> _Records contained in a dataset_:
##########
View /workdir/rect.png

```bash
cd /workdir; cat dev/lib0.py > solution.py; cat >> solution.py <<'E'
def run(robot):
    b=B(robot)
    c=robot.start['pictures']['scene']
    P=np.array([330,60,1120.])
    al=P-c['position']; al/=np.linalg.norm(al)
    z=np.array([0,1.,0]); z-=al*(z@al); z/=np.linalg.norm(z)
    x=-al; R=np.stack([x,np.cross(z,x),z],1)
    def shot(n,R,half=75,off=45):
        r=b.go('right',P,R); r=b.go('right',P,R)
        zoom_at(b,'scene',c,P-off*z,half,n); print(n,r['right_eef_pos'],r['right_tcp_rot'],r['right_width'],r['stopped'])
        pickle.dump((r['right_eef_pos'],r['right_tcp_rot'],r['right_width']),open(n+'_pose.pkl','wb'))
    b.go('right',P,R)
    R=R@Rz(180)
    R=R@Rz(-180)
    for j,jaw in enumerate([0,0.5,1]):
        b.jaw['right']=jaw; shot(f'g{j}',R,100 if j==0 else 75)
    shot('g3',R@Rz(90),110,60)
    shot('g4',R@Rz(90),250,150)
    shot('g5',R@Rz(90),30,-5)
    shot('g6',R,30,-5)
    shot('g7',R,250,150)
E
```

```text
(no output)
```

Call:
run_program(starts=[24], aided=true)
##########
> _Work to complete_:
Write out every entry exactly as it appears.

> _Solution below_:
View /workdir/rect.png

```bash
cd /workdir; cat dev/lib0.py > solution.py; cat >> solution.py <<'E'
def run(robot):
    b=B(robot)
    c=robot.start['pictures']['scene']
    P=np.array([330,60,1120.])
    al=P-c['position']; al/=np.linalg.norm(al)
    z=np.array([0,1.,0]); z-=al*(z@al); z/=np.linalg.norm(z)
    x=-al; R=np.stack([x,np.cross(z,x),z],1)
    def shot(n,R,half=75,off=45):
        r=b.go('right',P,R); r=b.go('right',P,R)
        zoom_at(b,'scene',c,P-off*z,half,n); print(n,r['right_eef_pos'],r['right_tcp_rot'],r['right_width'],r['stopped'])
        pickle.dump((r['right_eef_pos'],r['right_tcp_rot'],r['right_width']),open(n+'_pose.pkl','wb'))
    b.go('right',P,R)
    R=R@Rz(180)
    R=R@Rz(-180)
    for j,jaw in enumerate([0,0.5,1]):
        b.jaw['right']=jaw; shot(f'g{j}',R,100 if j==0 else 75)
    shot('g3',R@Rz(90),110,60)
    shot('g4',R@Rz(90),250,150)
    shot('g5',R@Rz(90),30,-5)
    shot('g6',R,30,-5)
    shot('g7',R,250,150)
E
```

```text
(no output)
```

Call:
run_program(starts=[24], aided=true)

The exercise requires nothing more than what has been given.